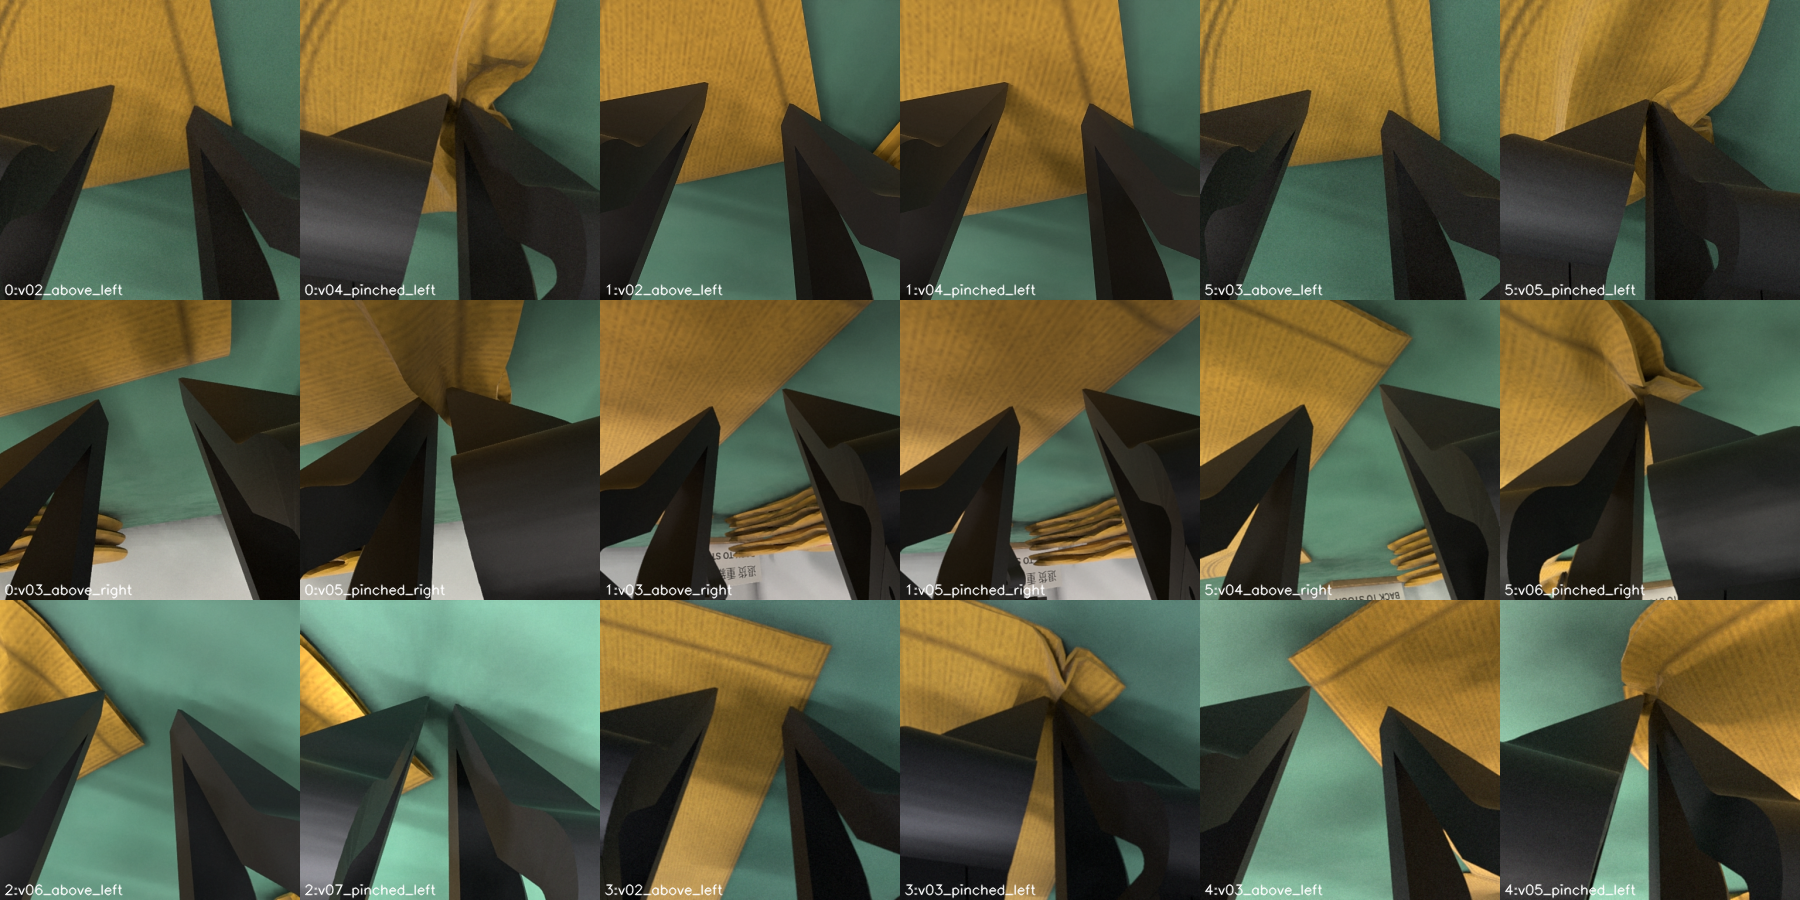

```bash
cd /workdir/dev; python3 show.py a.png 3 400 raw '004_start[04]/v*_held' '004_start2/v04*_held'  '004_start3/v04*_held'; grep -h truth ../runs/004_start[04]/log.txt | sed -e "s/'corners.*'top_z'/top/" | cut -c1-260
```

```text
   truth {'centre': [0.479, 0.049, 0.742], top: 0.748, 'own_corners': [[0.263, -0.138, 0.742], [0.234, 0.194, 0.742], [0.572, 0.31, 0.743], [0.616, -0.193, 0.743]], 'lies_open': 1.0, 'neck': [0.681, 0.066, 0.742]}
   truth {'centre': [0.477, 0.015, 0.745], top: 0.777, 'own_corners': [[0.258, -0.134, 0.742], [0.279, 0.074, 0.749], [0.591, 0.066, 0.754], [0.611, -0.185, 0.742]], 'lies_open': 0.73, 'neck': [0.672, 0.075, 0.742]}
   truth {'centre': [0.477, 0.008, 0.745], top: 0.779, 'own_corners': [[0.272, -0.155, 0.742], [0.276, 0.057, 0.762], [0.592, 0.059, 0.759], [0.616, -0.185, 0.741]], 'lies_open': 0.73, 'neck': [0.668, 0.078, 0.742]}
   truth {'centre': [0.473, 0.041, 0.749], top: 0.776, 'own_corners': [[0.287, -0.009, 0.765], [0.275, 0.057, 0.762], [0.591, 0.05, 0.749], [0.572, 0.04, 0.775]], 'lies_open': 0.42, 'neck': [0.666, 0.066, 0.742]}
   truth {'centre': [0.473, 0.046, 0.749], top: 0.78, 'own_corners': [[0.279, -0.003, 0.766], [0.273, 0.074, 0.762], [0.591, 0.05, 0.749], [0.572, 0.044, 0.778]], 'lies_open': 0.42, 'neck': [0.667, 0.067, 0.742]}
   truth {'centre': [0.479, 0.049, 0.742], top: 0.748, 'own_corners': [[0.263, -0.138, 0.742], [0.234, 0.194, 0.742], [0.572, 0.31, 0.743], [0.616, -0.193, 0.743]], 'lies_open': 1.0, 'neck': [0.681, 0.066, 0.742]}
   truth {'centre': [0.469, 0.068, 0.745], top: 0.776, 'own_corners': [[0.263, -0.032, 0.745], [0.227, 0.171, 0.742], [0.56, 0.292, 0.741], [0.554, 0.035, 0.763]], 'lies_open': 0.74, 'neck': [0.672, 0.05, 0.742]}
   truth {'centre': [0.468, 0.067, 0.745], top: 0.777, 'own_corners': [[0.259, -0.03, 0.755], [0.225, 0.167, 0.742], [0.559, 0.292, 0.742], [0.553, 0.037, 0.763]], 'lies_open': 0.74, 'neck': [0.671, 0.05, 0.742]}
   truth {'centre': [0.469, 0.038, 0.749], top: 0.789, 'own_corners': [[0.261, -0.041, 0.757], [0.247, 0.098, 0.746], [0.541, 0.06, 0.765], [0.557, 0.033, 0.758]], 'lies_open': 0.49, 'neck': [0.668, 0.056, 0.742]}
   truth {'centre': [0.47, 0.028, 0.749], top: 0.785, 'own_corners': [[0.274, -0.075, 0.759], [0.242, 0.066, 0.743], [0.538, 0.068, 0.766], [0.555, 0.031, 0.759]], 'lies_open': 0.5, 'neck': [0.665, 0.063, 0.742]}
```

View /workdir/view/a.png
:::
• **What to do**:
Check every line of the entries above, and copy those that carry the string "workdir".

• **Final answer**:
cd /workdir/dev; python3 show.py a.png 3 400 raw '004_start[04]/v*_held' '004_start2/v04*_held'  '004_start3/v04*_held'; grep -h truth ../runs/004_start[04]/log.txt | sed -e "s/'corners.*'top_z'/top/" | cut -c1-260
View /workdir/view/a.png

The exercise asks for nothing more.